The 1893 United States Senate election in Wisconsin was held in the 41st Wisconsin Legislature on January 27, 1893. Incumbent Republican U.S. senator Philetus Sawyer did not run for re-election. Incumbent U.S. representative John L. Mitchell was elected United States senator on the first ballot.

In the 1893 term, Democrats held significant majorities in both chambers of the Wisconsin Legislature, so had more than enough votes to elect a Democratic United States senator. The main contest occurred in the Democratic caucus, where incumbent U.S. representative John L. Mitchell outmaneuvered former U.S. representative Edward S. Bragg and secured the nomination on the 31st ballot.

==Major candidates==
===Democratic===
- Edward S. Bragg, former U.S. representative, former U.S. ambassador, former Union Army general.
- John H. Knight, former chairman of the Democratic Party of Wisconsin, former mayor of Ashland, Wisconsin.
- John L. Mitchell, incumbent U.S. representative of Wisconsin's 4th congressional district, one of the richest men in Wisconsin at the time.

===Republican===
- John Coit Spooner, former U.S. senator.

==Results==
===Democratic nomination===
Before the 1892 legislative election was even done, it was well known in the state political press which three men were seeking the Democratic nomination for U.S. Senate. Bragg had been a candidate for U.S. Senate before, and was rumored to have made a deal with William F. Vilas to divide the 1891 and 1893 U.S. Senate elections. Whether a deal actually existed is not known, but Vilas did not support Bragg in 1893, instead supporting the recent chair of the state Democratic Party, John H. Knight. But looming large in the race was Milwaukee businessman and philanthropist John L. Mitchell. Since inheriting his father's business empire in 1887, Mitchell had poured money into the state Democratic Party, particularly in Milwaukee County. Although less experienced in politics, Mitchell's campaign was managed by two of the top lobbyists in the state.
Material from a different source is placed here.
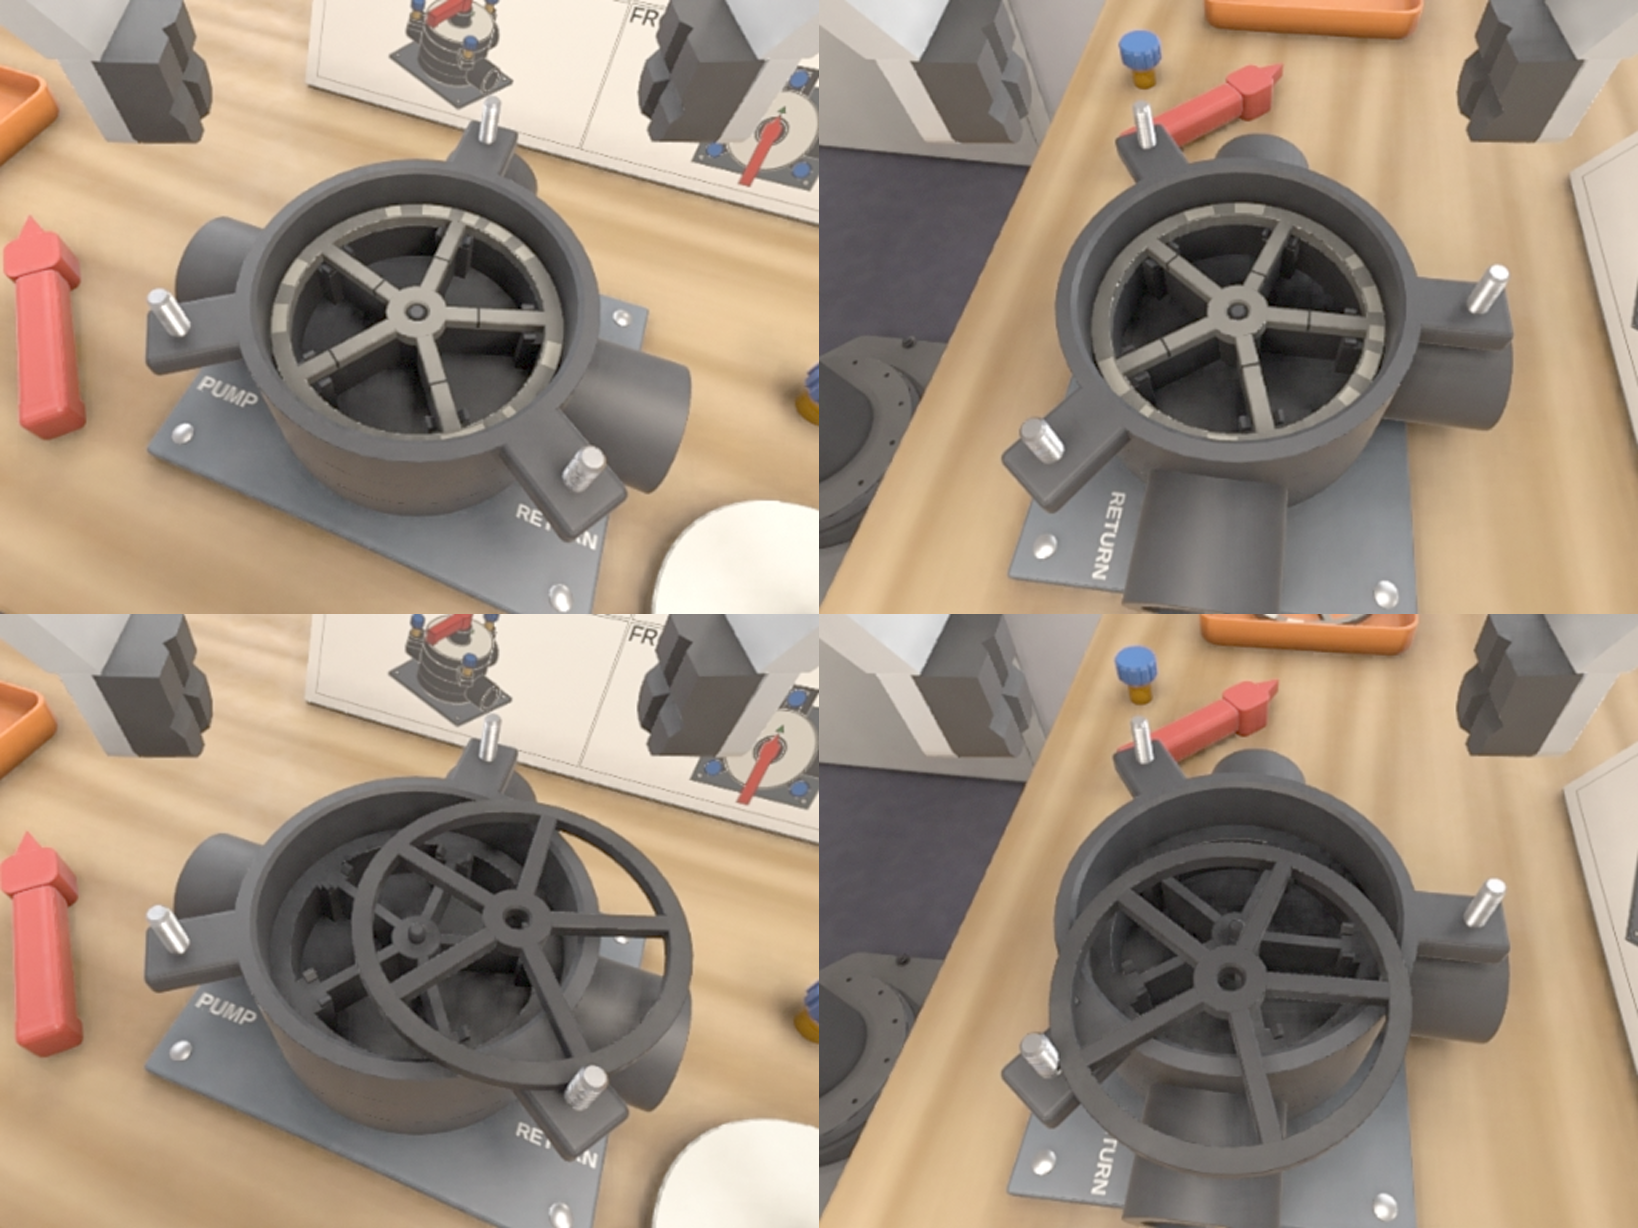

The Democratic caucus initially met on Wednesday, January 18. An informal vote was taken, followed by three formal ballots, with relatively static results, showing Mitchell and Bragg both about 10 votes away from the nomination, with Knight about 10 votes behind them. The caucus reconvened the next afternoon, four more ballots were taken with almost no change. They adjourned until later that evening, four more votes were taken with very little change. At the end of the second day, Mitchell stood at 33, Bragg at 28, Knight at 18. The Bragg and Knight delegations then agreed to adjourn for the weekend, hoping that pressure on the legislators over the weekend from their constituents would weaken Mitchell's support.

Over the weekend, campaigning turned much more negative. A report was published accusing Knight and Vilas of corruption in the sale of vast northern Wisconsin pine lands. Mitchell's allies accused Bragg of leaking the Knight documents, but Bragg's supporters accused Mitchell of orchestrating the whole affair. The actual source was apparently neither camp, but Republican opponents of Knight's from northern Wisconsin. The caucus re-convened on Monday, January 23, and took five more votes, still finding very little change; Mitchell at 30, Bragg at 29, Knight at 19.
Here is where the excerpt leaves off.